The phone booth at the edge of the world by Laura Imai Messina
Published March 9, 2021, Harry N. Abrams

Book description: "grief, mourning, and the joy of survival, inspired by a real phone booth in Japan with its disconnected “wind” phone, a place of pilgrimage and solace since the 2011 tsunami."

Yui makes a pilgrimage to the phone booth in the garden of Bel Gardia, at the foot of the Mountain of the Whale.
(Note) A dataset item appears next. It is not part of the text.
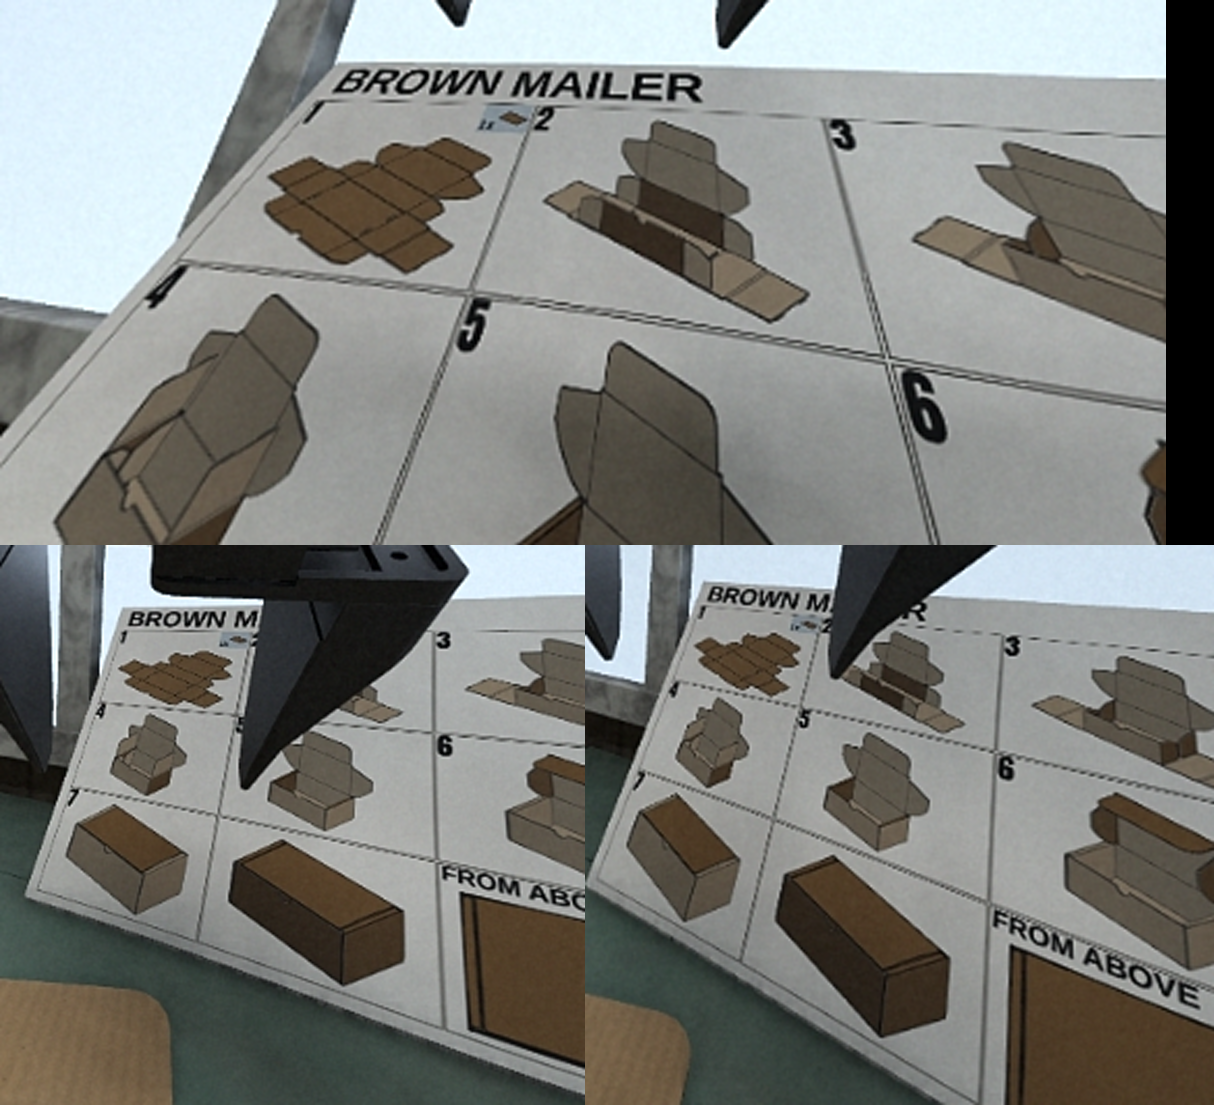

Here people find solace in talking on the disconnected phone to the ones they lost in the tsunami of March 11, 2011, their voices carried away by the wind. 

Book beginning:

Prologue

In the vast, steep garden of Bel Gardia, great gusts of wind lashed the plants.

The woman instinctively raised an elbow to her face, rounding her back. Then, almost immediately, she straightened up again. 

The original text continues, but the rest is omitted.